The question of an Imperial Sovereign or emperor was a central issue in Germany's attempts at unification from 1848 to 1850. Both the draft constitutional act with its provision for centralised power as well as the constitutional plans at that time, laid down how a German head of state would be selected for office and what rights they were to have.

In the Frankfurt Constitution of 28 March 1849, it was envisaged that an emperor would be the 'imperial sovereign'. Although the National Assembly voted for the first incumbent of this office, thereafter it was assumed that the office would be hereditary. The emperor was to be inviolable as a constitutional monarch, but would appoint responsible ministers.

Frederick William IV, King of Prussia, rejected the imperial dignity which had been proposed to him. Instead, he tried unsuccessfully to unite Germany in his own authority. Under the terms of the Erfurt Union, which he proposed, the Imperial Sovereign was first and foremost the Reichsvorstand (Imperial Executive), and then the Unionvorstand (Union Executive). The Unionvorstand had to share certain rights with other princes, above all, the veto of proposed laws.

Background and terminology[edit]

Emperor Barbarossa, coloured copper engraving from 1847

The title of Emperor originally came from the ancient Roman Empire and was familiar, not least because of its use in the medieval Holy Roman Empire. It had become natural that the German king also had the title of Holy Roman Emperor. For centuries, this had been the head of the Austrian House of Habsburg until, in 1806, the Empire was dissolved under pressure from Napoleon. The renunciation of imperial Holy Roman crown was made easier for Austria, because it was allowed by Napoleon to elevate itself to become the empire of Austria.

In the German Confederation from 1815, there was no emperor. The supreme body was a Federal Assembly (often called the Bundestag) with the presidency held by Austria. The romanticism of the time, however, meant there was a romantic idealisation of the medieval empire combined with the notion of a mighty emperor.
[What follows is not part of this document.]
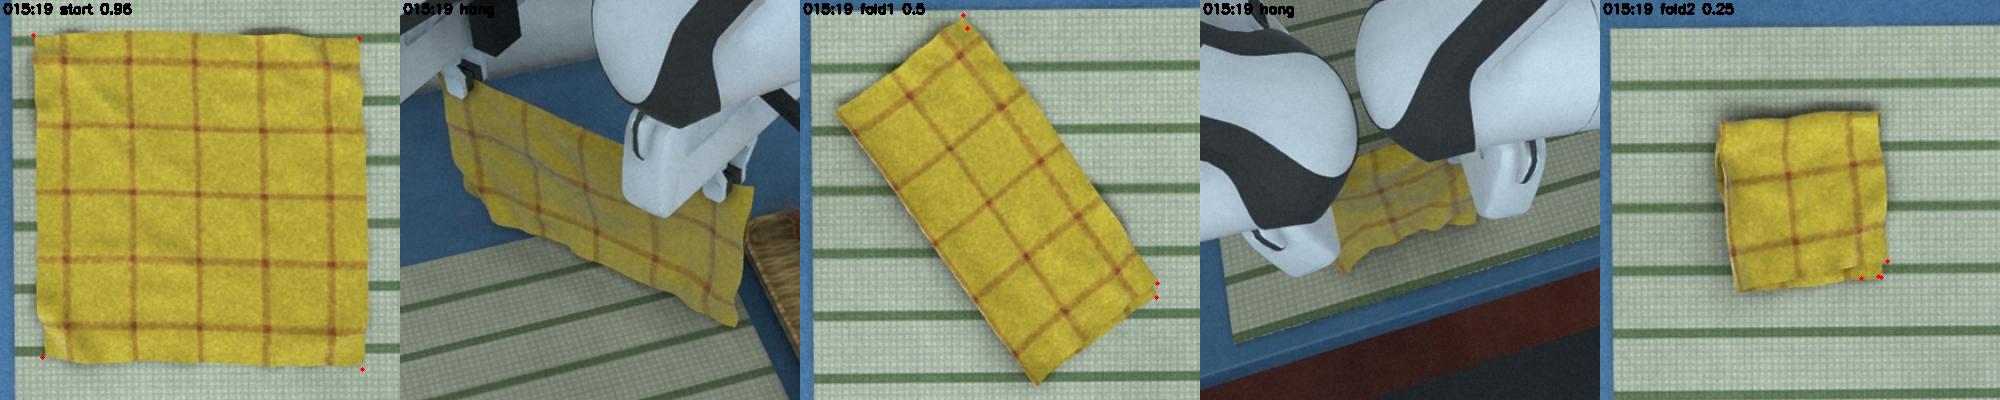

One of the focal points of such fantasies was the 12th-century emperor, Frederick Barbarossa, who, according to the Kyffhäuser legend, slept in the mountains there, but would return one day to unite Germany.

As early as 1814-15, when the establishment of the German Confederation was still being discussed, Baron vom Stein had demanded a German emperor as head of the federation. Up to 34 smaller and medium-sized states followed suit. But the disunity between Prussia and Austria, as well as that between the other larger states, meant that this was not realised, either in the form of an emperor or of a directorate (Direktorium) or committee (Deutscher Ausschuss) made up of the five largest states. As Stein explained to the Russian Tsar in a memorandum on 17 February 1815, Austria was to appoint the German Emperor in order to bind it firmly to Germany.[1]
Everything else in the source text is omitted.